Mauricio Rivera

* Mauricio Rivera

Periodista, escritor, realizador de video y fotografo. Doctor en Comunicación y Periodismo de la Universidad de RMIT de Melbourne, Australia; Magíster en Comunicación Profesional con especialización en Escritura Profesional de la Universidad de Deakin de Melbourne, Australia; Comunicador Social y Periodista de la Universidad de La Sabana de Bogotá, Colombia. Actualmente dicta la clase: El Periodismo como 'arma democrática' en la era digital de la Facultad de Derecho, Ciencias Políticas y Sociales de la Universidad Nacional de Colombia, sede Bogotá. Otras muestras de su trabajo pueden verse en los blogs: http://elmr2.wordpress.com/ (español) y http://mr2blog.com/ (inglés)

Si hay un personaje que reúna la esencia de lo que podría considerarse un impulso global, como lo fue el período de revoluciones liberales de finales del S. XVIII y comienzos del S. XIX, ese es Alexander Von Humboldt. Hay muchos lugares: condados, pueblos, ríos y montañas, que llevan su nombre. En su momento, se llegó a decir que era más famoso que Napoleón. No obstante, hoy en día, se trata de un personaje más bien olvidado. Más que un adelantado de la edad moderna, Humboldt fue, tal vez, el último gran genio renacentista.

El legado de Humboldt está marcado por una gran ironía. Si bien varios de los nombres que sobresalen en la lista de quienes forjaron el mundo moderno, desde líderes políticos como Thomas Jefferson y Simón Bolívar, hasta científicos como Charles Darwin, lo reconocieron como una de sus principales influencias, fue ese impulso hacia la especialización que en gran medida define al mundo moderno, lo que llevó a que una visión holística como la de Humboldt haya sido desplazada a un segundo plano.

Dentro de esa potencia emergente (y caótica) que ha sido denominada ‘civilización occidental’, Humboldt fue el individuo que comprendió que todos los ecosistemas y todos los seres vivientes estamos interconectados dentro de una suerte de macro-organismo, extremadamente complejo, al que décadas más tarde el geólogo austriaco Eduard Suess llamaría ‘biosfera’. Humboldt llegó a su momento de epifanía gracias a sus exploraciones en las selvas y montañas de Sudamérica. En ese entonces, antes de que comenzara el proceso de industrialización que marcó el destino de los últimos dos siglos (y continúa marcando el del presente), Humboldt fue capaz de darse cuenta de los efectos que el ser humano causaba sobre estos mundos extraordinarios.

Con cada año que pasa, se hace más evidente que el gran reto para la humanidad del S. XXI es lograr un entendimiento colectivo de eso que Humboldt comprendió hace más de 200 años. Sin embargo, resulta prácticamente imposible imaginar cómo dejar atrás los estamentos burocráticos que surgieron con el mundo moderno, dentro de los que sobresale el Estado-Nación como un anacronismo que al día de hoy se ha convertido en, quizás, el principal enemigo de esa visión ecologista que Humboldt nos dejó como herencia.
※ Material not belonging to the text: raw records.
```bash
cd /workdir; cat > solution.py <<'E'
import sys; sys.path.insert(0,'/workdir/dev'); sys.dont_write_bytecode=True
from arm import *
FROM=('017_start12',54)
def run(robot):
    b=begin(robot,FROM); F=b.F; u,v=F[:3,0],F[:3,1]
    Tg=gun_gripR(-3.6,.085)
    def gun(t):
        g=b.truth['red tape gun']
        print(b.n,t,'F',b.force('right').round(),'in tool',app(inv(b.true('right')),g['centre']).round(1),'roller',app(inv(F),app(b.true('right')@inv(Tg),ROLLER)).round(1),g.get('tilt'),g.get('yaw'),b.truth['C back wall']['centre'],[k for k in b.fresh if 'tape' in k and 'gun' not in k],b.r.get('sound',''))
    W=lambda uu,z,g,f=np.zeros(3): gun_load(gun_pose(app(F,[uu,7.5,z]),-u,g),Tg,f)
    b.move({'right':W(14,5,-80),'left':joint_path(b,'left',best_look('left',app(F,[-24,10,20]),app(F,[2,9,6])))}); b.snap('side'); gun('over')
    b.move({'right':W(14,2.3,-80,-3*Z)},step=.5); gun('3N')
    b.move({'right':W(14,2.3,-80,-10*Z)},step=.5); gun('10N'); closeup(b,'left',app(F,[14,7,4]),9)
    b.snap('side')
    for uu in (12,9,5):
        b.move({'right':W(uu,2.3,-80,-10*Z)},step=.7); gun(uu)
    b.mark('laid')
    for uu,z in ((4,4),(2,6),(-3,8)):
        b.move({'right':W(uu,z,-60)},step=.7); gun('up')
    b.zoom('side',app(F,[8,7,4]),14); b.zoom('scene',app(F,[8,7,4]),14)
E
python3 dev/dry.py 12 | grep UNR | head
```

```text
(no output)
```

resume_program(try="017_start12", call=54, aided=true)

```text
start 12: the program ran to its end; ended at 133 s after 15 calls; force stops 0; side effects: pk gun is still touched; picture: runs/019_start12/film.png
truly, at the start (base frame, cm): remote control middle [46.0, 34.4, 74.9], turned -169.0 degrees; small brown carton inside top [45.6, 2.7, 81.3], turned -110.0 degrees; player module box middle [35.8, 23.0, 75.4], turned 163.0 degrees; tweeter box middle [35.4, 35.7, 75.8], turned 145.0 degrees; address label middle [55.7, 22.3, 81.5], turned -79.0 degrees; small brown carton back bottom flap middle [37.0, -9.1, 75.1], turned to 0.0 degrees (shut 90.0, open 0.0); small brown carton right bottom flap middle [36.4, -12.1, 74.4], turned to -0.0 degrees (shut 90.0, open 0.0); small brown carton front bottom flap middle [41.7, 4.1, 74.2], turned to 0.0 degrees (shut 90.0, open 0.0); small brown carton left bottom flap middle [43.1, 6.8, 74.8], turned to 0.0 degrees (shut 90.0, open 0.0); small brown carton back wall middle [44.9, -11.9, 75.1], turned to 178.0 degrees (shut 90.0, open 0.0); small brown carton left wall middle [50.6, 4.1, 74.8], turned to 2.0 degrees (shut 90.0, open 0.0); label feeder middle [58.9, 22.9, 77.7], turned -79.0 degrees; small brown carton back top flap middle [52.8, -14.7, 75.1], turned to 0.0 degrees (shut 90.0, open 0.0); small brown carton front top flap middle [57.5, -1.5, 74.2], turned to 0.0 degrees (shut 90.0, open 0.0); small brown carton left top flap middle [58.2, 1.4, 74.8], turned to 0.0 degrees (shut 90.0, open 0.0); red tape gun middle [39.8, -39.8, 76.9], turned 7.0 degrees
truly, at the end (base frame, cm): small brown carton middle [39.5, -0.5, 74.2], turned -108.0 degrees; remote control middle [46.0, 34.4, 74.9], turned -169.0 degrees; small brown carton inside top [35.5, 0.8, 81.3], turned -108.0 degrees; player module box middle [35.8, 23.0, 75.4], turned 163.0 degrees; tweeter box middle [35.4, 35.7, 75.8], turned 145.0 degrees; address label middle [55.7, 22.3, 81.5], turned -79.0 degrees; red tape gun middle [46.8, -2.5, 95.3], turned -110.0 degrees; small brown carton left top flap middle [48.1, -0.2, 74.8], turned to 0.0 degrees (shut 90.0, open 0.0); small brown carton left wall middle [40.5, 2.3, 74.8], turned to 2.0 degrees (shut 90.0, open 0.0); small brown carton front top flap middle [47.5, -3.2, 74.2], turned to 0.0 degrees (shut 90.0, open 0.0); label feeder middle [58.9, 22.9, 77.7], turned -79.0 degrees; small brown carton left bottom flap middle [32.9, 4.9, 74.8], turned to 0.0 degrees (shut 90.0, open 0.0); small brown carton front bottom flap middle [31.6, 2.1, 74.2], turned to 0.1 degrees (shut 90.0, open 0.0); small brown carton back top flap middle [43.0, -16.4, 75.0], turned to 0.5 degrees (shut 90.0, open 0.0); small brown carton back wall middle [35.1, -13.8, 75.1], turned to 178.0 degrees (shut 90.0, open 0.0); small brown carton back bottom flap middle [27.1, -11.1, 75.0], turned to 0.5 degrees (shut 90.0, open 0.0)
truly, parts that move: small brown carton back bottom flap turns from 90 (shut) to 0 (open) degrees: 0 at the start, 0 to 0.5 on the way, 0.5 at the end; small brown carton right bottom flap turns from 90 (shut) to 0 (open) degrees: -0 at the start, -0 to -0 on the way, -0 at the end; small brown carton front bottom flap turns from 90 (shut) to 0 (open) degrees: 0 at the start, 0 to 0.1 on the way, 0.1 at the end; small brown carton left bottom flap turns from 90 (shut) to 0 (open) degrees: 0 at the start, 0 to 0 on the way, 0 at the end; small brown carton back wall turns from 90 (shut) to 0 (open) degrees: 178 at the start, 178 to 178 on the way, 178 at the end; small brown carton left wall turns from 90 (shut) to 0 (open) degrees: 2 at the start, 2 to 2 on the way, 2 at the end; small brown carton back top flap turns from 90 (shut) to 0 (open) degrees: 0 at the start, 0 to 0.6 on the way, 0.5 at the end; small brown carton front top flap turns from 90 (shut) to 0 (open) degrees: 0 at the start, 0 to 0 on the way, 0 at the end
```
Pero, más allá de los obstáculos que representan los intereses nacionales y corporativos (o multinacionales), el que, a mi entender, es el mayor problema tiene que ver con aquella ironía que marca su legado: además de ser un gran científico, Humboldt también fue un gran humanista, defensor del republicanismo y de los principios que hoy conocemos como derechos humanos, los cuales se basan en un ideal de individualismo que, con el paso del tiempo, se fue degradando hasta convertirse en ese consumismo patológico que hoy gobierna la economía del planeta.

Ante lo que parecen síntomas inequívocos de la decadencia de esa ‘civilización occidental’ que se erigió sobre el intelecto de personajes como Alexander Von Humboldt (ninguno más inequívoco que el ascenso político de Donald Trump) y lo que parecen ser alternativas funcionales provenientes de regímenes autoritarios como la China y (en menor medida) la India, se podría concluir que, lo que a día de hoy conocemos como democracia, va en contravía de las soluciones que, como especie, tenemos que concebir y llevar a cabo para sobrevivir al S. XXI. Por otro lado, ejemplos como las consultas populares en contra de la minería y la extracción de hidrocarburos en varias regiones de Colombia, como Santurbán o La Macarena, demuestran que la defensa del agua y de las diferentes especies de flora y fauna hacen parte de una lógica natural de supervivencia. A fin de cuentas, sin desmerecer el gran aporte de Alexander Von Humboldt, su gran revelación no fue más que el principio fundamental en el que, por milenios, las civilizaciones precolombinas basaron (y siguen basando) su existencia.